ですが、冷静になって考えてみれば、そんな事をわざわざ冗談で言うはずがありません。
それから私たち家族は、母のトイレ問題を意識するようになりました。

スーパーマーケットまで一緒に行ってみても、トイレまでの距離が耐えられずに駐車場でおしっこをした事もあります。
駐車場には車以外に隠れる所がありませんでしたが、私がちょっと目を離している隙に、車のドアを開けた状態にしてそれに隠れながらトイレをしていまいました。

母は「分かんないから大丈夫よ」と言っていましたが、私はその行為が信じられず、ヒステリックになって口論となってしまいました。

 

おしっこが我慢できなくなった最大の理由は、病院で処方された利尿剤。
母は心臓病の手術を受けたことがあり、その時以来、血液をサラサラにする薬と利尿剤が処方され、これによって母にトイレの悩みが付きまとうようになったのです。

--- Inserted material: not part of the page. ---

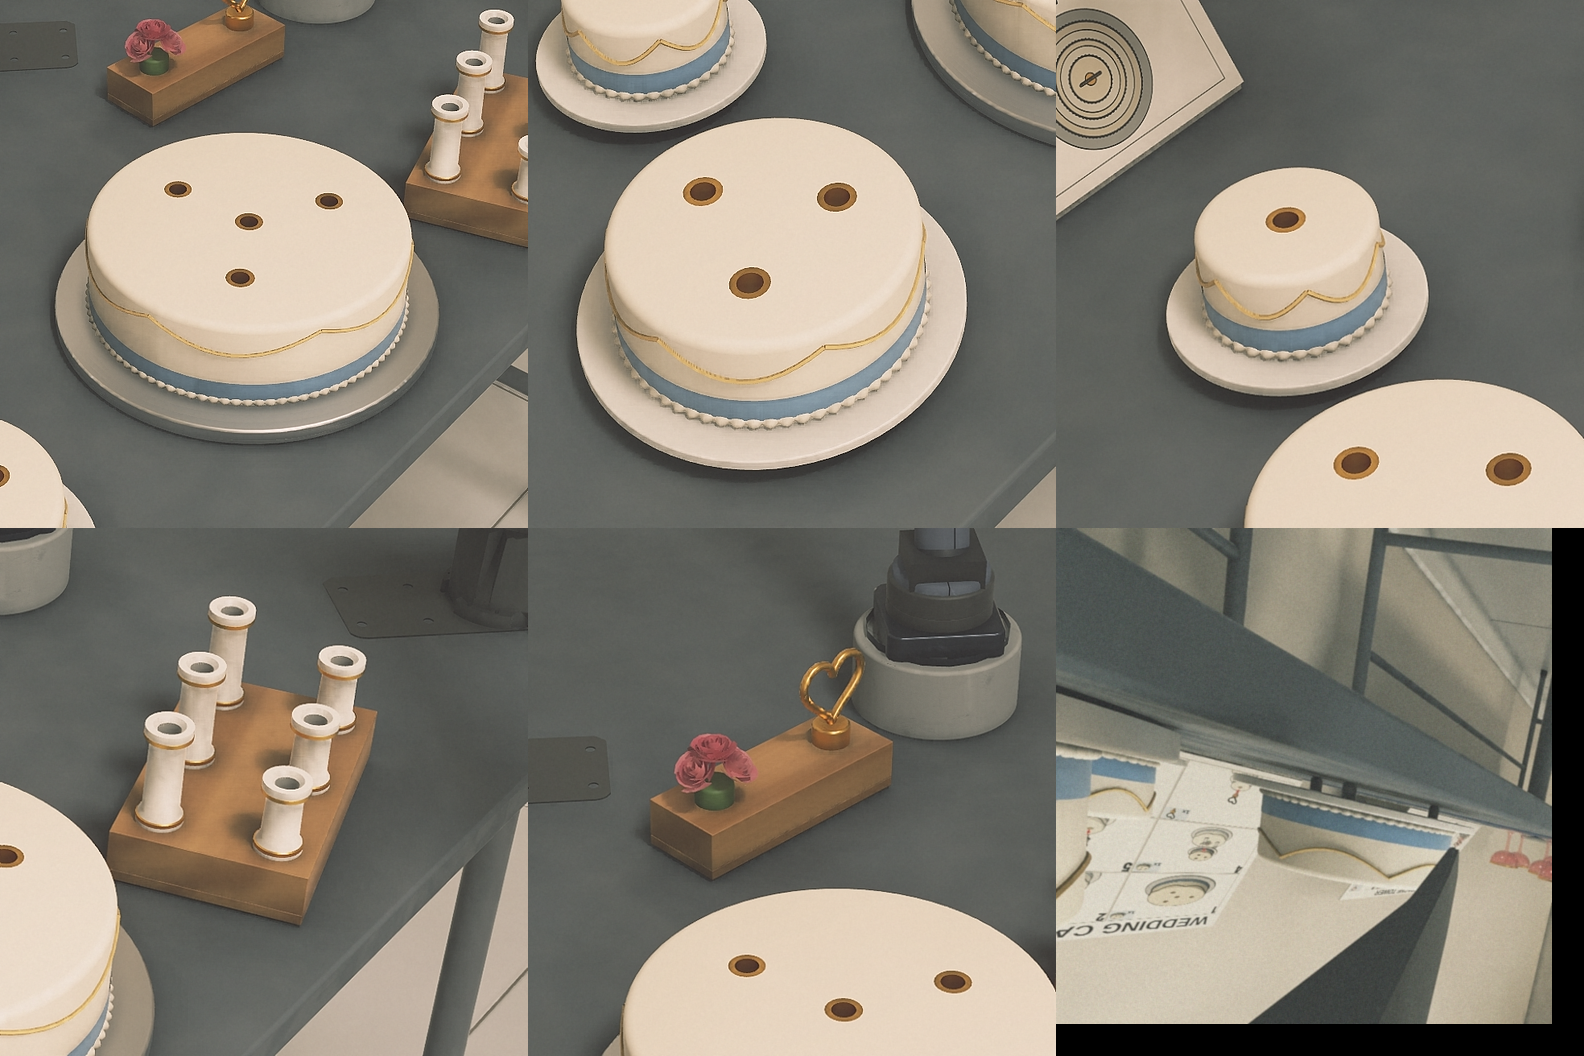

家族が何を言っても聞いてはくれず、オムツをすすめても拒否されるため、途方にくれた私たちは、母の通院予定を聞いて、その日に担当医(内科医)と相談する事にしました。
ですが、母の目の前で医師と相談すると母が辛い思いをすると思い、事前に先生にお手紙を書き、症状を箇条書きにして、受付で診察券と一緒に渡しました。

医師はずいぶん驚き、「こりゃひどいねえ」と一言。母は、ずっと精神科の診察に関し、家族の説得を聞き入れずにいましたが、担当医が「ちょっと精神科も受けてみようか?何でもなければそれでいいでしょ?今、予約入れちゃうね」と、母を勢いよく丸め込んでくれて予約を入れてくれました。家族ではどうしても説得できずにいたので、私たちは本当に助かりました。

 

その後、母が路上で倒れてしまったために、結局、この認知症によるおしっこの問題は解決しませんでしたが、内科医の先生が精神科と連携を取ってくれた事で、母が精神科を受診する事を決心してくれたのが嬉しかったです。もしも元気なままでいてくれたら、きっとこのおしっこの問題は精神科の医師と治療していけた事でしょう。

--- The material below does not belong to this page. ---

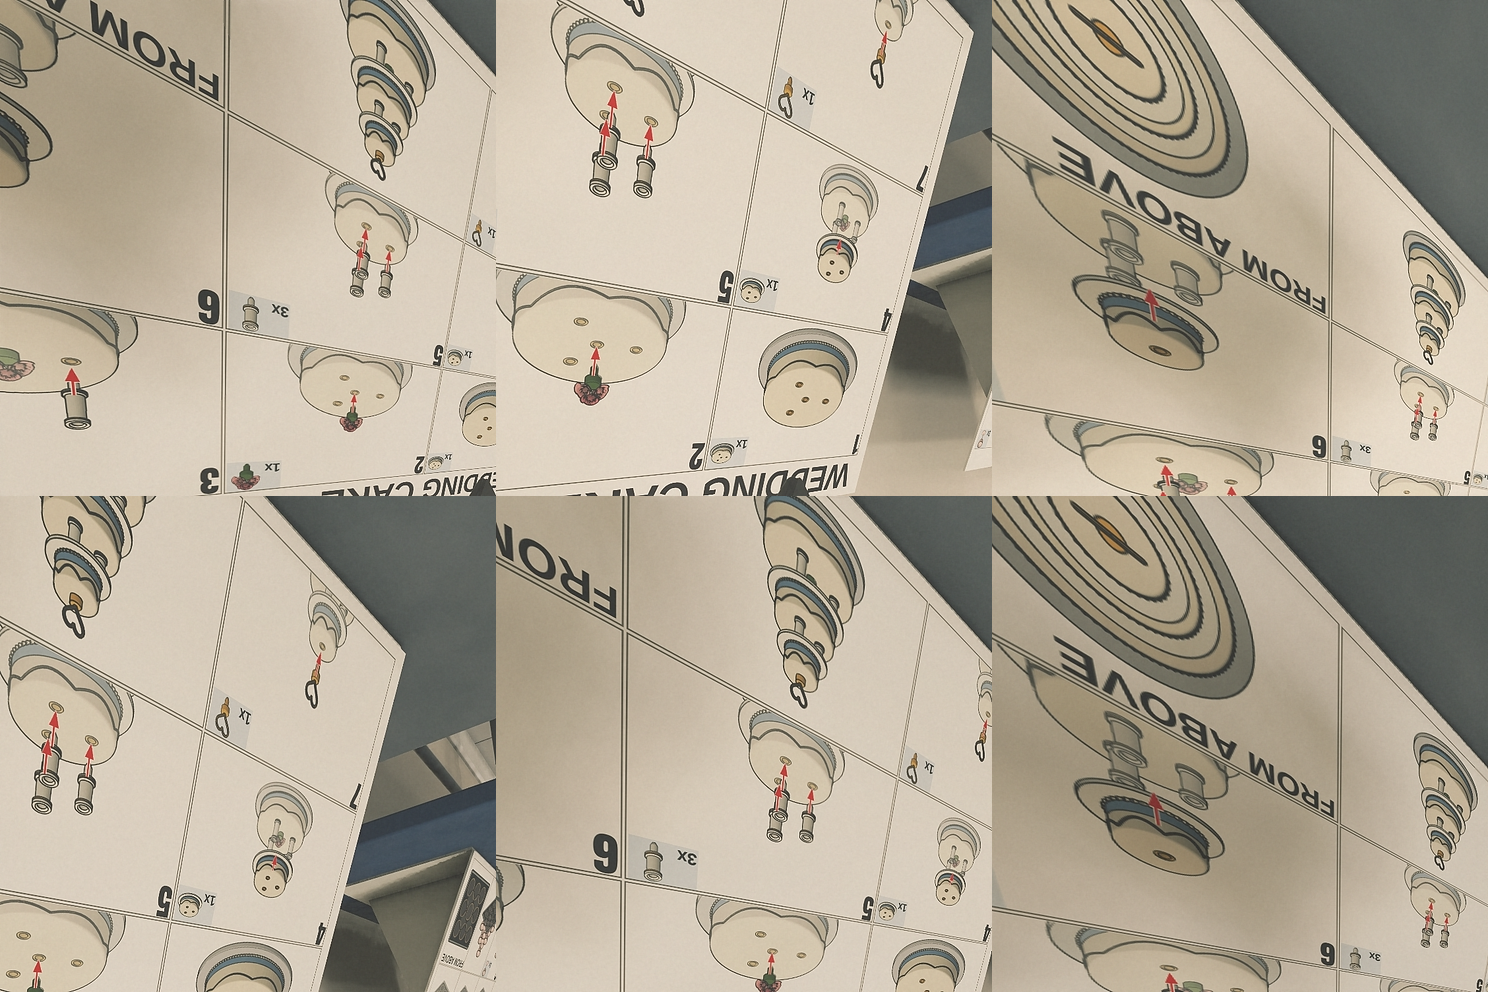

こんな風に、本人が「恥ずかしい」と感じなくなった場合、どう対応すればいいか分からないような事が色々起こってくると思いますが、医師に相談すればきっと解決策を一緒に探していただけます。家族だけで解決できない事は、医師の助けも必要なのだと実感した一件でした。

健康法や医療制度、介護制度、金融制度等を参考にされる場合は、必ず事前に公的機関による最新の情報をご確認ください。